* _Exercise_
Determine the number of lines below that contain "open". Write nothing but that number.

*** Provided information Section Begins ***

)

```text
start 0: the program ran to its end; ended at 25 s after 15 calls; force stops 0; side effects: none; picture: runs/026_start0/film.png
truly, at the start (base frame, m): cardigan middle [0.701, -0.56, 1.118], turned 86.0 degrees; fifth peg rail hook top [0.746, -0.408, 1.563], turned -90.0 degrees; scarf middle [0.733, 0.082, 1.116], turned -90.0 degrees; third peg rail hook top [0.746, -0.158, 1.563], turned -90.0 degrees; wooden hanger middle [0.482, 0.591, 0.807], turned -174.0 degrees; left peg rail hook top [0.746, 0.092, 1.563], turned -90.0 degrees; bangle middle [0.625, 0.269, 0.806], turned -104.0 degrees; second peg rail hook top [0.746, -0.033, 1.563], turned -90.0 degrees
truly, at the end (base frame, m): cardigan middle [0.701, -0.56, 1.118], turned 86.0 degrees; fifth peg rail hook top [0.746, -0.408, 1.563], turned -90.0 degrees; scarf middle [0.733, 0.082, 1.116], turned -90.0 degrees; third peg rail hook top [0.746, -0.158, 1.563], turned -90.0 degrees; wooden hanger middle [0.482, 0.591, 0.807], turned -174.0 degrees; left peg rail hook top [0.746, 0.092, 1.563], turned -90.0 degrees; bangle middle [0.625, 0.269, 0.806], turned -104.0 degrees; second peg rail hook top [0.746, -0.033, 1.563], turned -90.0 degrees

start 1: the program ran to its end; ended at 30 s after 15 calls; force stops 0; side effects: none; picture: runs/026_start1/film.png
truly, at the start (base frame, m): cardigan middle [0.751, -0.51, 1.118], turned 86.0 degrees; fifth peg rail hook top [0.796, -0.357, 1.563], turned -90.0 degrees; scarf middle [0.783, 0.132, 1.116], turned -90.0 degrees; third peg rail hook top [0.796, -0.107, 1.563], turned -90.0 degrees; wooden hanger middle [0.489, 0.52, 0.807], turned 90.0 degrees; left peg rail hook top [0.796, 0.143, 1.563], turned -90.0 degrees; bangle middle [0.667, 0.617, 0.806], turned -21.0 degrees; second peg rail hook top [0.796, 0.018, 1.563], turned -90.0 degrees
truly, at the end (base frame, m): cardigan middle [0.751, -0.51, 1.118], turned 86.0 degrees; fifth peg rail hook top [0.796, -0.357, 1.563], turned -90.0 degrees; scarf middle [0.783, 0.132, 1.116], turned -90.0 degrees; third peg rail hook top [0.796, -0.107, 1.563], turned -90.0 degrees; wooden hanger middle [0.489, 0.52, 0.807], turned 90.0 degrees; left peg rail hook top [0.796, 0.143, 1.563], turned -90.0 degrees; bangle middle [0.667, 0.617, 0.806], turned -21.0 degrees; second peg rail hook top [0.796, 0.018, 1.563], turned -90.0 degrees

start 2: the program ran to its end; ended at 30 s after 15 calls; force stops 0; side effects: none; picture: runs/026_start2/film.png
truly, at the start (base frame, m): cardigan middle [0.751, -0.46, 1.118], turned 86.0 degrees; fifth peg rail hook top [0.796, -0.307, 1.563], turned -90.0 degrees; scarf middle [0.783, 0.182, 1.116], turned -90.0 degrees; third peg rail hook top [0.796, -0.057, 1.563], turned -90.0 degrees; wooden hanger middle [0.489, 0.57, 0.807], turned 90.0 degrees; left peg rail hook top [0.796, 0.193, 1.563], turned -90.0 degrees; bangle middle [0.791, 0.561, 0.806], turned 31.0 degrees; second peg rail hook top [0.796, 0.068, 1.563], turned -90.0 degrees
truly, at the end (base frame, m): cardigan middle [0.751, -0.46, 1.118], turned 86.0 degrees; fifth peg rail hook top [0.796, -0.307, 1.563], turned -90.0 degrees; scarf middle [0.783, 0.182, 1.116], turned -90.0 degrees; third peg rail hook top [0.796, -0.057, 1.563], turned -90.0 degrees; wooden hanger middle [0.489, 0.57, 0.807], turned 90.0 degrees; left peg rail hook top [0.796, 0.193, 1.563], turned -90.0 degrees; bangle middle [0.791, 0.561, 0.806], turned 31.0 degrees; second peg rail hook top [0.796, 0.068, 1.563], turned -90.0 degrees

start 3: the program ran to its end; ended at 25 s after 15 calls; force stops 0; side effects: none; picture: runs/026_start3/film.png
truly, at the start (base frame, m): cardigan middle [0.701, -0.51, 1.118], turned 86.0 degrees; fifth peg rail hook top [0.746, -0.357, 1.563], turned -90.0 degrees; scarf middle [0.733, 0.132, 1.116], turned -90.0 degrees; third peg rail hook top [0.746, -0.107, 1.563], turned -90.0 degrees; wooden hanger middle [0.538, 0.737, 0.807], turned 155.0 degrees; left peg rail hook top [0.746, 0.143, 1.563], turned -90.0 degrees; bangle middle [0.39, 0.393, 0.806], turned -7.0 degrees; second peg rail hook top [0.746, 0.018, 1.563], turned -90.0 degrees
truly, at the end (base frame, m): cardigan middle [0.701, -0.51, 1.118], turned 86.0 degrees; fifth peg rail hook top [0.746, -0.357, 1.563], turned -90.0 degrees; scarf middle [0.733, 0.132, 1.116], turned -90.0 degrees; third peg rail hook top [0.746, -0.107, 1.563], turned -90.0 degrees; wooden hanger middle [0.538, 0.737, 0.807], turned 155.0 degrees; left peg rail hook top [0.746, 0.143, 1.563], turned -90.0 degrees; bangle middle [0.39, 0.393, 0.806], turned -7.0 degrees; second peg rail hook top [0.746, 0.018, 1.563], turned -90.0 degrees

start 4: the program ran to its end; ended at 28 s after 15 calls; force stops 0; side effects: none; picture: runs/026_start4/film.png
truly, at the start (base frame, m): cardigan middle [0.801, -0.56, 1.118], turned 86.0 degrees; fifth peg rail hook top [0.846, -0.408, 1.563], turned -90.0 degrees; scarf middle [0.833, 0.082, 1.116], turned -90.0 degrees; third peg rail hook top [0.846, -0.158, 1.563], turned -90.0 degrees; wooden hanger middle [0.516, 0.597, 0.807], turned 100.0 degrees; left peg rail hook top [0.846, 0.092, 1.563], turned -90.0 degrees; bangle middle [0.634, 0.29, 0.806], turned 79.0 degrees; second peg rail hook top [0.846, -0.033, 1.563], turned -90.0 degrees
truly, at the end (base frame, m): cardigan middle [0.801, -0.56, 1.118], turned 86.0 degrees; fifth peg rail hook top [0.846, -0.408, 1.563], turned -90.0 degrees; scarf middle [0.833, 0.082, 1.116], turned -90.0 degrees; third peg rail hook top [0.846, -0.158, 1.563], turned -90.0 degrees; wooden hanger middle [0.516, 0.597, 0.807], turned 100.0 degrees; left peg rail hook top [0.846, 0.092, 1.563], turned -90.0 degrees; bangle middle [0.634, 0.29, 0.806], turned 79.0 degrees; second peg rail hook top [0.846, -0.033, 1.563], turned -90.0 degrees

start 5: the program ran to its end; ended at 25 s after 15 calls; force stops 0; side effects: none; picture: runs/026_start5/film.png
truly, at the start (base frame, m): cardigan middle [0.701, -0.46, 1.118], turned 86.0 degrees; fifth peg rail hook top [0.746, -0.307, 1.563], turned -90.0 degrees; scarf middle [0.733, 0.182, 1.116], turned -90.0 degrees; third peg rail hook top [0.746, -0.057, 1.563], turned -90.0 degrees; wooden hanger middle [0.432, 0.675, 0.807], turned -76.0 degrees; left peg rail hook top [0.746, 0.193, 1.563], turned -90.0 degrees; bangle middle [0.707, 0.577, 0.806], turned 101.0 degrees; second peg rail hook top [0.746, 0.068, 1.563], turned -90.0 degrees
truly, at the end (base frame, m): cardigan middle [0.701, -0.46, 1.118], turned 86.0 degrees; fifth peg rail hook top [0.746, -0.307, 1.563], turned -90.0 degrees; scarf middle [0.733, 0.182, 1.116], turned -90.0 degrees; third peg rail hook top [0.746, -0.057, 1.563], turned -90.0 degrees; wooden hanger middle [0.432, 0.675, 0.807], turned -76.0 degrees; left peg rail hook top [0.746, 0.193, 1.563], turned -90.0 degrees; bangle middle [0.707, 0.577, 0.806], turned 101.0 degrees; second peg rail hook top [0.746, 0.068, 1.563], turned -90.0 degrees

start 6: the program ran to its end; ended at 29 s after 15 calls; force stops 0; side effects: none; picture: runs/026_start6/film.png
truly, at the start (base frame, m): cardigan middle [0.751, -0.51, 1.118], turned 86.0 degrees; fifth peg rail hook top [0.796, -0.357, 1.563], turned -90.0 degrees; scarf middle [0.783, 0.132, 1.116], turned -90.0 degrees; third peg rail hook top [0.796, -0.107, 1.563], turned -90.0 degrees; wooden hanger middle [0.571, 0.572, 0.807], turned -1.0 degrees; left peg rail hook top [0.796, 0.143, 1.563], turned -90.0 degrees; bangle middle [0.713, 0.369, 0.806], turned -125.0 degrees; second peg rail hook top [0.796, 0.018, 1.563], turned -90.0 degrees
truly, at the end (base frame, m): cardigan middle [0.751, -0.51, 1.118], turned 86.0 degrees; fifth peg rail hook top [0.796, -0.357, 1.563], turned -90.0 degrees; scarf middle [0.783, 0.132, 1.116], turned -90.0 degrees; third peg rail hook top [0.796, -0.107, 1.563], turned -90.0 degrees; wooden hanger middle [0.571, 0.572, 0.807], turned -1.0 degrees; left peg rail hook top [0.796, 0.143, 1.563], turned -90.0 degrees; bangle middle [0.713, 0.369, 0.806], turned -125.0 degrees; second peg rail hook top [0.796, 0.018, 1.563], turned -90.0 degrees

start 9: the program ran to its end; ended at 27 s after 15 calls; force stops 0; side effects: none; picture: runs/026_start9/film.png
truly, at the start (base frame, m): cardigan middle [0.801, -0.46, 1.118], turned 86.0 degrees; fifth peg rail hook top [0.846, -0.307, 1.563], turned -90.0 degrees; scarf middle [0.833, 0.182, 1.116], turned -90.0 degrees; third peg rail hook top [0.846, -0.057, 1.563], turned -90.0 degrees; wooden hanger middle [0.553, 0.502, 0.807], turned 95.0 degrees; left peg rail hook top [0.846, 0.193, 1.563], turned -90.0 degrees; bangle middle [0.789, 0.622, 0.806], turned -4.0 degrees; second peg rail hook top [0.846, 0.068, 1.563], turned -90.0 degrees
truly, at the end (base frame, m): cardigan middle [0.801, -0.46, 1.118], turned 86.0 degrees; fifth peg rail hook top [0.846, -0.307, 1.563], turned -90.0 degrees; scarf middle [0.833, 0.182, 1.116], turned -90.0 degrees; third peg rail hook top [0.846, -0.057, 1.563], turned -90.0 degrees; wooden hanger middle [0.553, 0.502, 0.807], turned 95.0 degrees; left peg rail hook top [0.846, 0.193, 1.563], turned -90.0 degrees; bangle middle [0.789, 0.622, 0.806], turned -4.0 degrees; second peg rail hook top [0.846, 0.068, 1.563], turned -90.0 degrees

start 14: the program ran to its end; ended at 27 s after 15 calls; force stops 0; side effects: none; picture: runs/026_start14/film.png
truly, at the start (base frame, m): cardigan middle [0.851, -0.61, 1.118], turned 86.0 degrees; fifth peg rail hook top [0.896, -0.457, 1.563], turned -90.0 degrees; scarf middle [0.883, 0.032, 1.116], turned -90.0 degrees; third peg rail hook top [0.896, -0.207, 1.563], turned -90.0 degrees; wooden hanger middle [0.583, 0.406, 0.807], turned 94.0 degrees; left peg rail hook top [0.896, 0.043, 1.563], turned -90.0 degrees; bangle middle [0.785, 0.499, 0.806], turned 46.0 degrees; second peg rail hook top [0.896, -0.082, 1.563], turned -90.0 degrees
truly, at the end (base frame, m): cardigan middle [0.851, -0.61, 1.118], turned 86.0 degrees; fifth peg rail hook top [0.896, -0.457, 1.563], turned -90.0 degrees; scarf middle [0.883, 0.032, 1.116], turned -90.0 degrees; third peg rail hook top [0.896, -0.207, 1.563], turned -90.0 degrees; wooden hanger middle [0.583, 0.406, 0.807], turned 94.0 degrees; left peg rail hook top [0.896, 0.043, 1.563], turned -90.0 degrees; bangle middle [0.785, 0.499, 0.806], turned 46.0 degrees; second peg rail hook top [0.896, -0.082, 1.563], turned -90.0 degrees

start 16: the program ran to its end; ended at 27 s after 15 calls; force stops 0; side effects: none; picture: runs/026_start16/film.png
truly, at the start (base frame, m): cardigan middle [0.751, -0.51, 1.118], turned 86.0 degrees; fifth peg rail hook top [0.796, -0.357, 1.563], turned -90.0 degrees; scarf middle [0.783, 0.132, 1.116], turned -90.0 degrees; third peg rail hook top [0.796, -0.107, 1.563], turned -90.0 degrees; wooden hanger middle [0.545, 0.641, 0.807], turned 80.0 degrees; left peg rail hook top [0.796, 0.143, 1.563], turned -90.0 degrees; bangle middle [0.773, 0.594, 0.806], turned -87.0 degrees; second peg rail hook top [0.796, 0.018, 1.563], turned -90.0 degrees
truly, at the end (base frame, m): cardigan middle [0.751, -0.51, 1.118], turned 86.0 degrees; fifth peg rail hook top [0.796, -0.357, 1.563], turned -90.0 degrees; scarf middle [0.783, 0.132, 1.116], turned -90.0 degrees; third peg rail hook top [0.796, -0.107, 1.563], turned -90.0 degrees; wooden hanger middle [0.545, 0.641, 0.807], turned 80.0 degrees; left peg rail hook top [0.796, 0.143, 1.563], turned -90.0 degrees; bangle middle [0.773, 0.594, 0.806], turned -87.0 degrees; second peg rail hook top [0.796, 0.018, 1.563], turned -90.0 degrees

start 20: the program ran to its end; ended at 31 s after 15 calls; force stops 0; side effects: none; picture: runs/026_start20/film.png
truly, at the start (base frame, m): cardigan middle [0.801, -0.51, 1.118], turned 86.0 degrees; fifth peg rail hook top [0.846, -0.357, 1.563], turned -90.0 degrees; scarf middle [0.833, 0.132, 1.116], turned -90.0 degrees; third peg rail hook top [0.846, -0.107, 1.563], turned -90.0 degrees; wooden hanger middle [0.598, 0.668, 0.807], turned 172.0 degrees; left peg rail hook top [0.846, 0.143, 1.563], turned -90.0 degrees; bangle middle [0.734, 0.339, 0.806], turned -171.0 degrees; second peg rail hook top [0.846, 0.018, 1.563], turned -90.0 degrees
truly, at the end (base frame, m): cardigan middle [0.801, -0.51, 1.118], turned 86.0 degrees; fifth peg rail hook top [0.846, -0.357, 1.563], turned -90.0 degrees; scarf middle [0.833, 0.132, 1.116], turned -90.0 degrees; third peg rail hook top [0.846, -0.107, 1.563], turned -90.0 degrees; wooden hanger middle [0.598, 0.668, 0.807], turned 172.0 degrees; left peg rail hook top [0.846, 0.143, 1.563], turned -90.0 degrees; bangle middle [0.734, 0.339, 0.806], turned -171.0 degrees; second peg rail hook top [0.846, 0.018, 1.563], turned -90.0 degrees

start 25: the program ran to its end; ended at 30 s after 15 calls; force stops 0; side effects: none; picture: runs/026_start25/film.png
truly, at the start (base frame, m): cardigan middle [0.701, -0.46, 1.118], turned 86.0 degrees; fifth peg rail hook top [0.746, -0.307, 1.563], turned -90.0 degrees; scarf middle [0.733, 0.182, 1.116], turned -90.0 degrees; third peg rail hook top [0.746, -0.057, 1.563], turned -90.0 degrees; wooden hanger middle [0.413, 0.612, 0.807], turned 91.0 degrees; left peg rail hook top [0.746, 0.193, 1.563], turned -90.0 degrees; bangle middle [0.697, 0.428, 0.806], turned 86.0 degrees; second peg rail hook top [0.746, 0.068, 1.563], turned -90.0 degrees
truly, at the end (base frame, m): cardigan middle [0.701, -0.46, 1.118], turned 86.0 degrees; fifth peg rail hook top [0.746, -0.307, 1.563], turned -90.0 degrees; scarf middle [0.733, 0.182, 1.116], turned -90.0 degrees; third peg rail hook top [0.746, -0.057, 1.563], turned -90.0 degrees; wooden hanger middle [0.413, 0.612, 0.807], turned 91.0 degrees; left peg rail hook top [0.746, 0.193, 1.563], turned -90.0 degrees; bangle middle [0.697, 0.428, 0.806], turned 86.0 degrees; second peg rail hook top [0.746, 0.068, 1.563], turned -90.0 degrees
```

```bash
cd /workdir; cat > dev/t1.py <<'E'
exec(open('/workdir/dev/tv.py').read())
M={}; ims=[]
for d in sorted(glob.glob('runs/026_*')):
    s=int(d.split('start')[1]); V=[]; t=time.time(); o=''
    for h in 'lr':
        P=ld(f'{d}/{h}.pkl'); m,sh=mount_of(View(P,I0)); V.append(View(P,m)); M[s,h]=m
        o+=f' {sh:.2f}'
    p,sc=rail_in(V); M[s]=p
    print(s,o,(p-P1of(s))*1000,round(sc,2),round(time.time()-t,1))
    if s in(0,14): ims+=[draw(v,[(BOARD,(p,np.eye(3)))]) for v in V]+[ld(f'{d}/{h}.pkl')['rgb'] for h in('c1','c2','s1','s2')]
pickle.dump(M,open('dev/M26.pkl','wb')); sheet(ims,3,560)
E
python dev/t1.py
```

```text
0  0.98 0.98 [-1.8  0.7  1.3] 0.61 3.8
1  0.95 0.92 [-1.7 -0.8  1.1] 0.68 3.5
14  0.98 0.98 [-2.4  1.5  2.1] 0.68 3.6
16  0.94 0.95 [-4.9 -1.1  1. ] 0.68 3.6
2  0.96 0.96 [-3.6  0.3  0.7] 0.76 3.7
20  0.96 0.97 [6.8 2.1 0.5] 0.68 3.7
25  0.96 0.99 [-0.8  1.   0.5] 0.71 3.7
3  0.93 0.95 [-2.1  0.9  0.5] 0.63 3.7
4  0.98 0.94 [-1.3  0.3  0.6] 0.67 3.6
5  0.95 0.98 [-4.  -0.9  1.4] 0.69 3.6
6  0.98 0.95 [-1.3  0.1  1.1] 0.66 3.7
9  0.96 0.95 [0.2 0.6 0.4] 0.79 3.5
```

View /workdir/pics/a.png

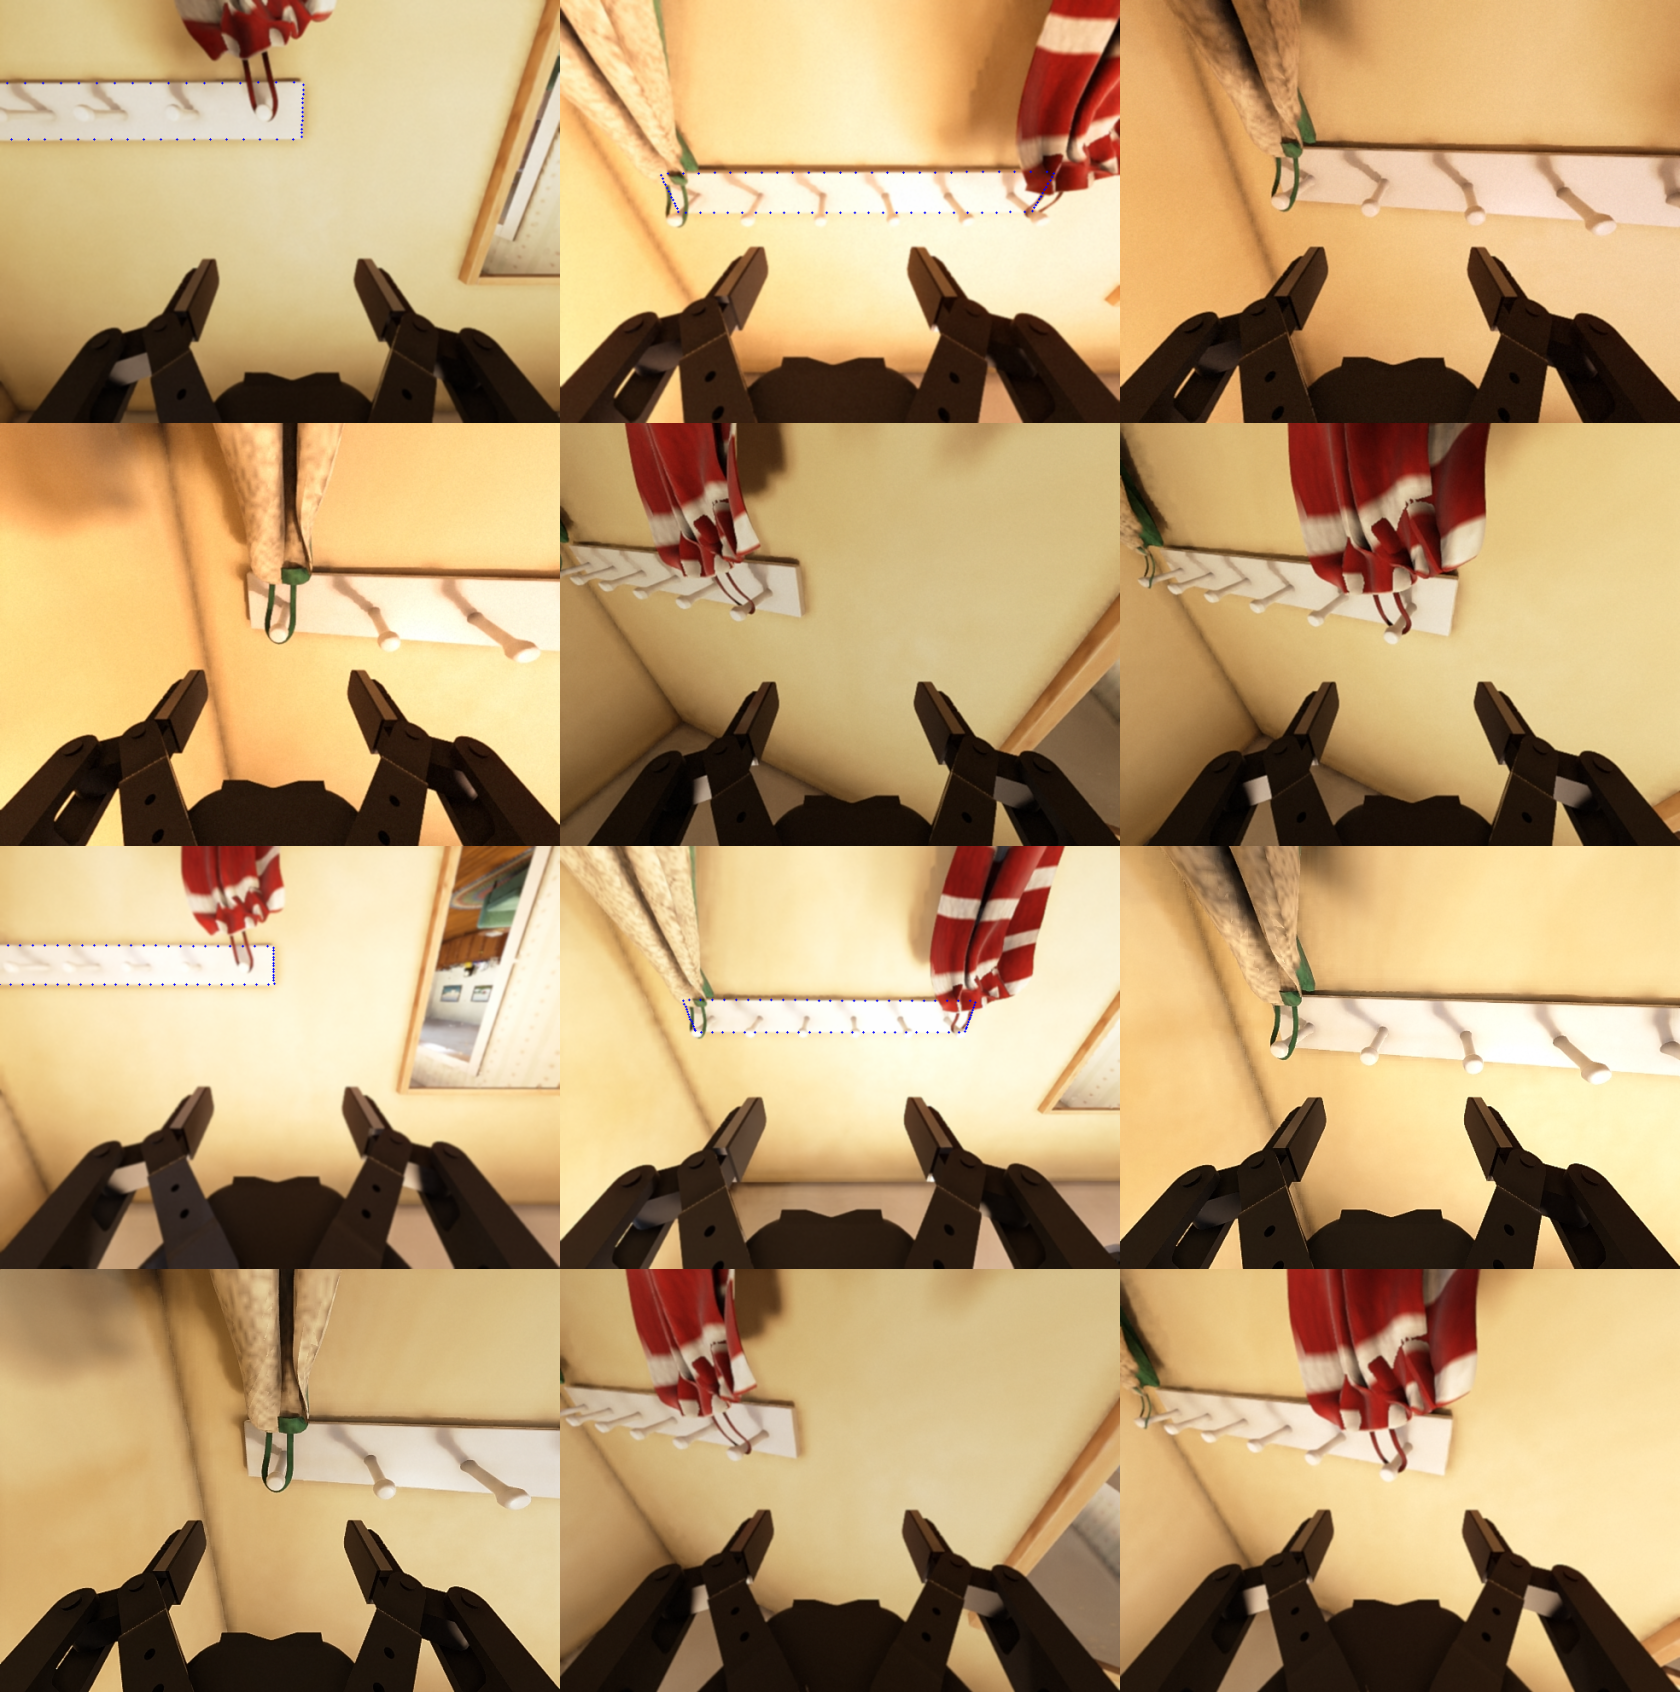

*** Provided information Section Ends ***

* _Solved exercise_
2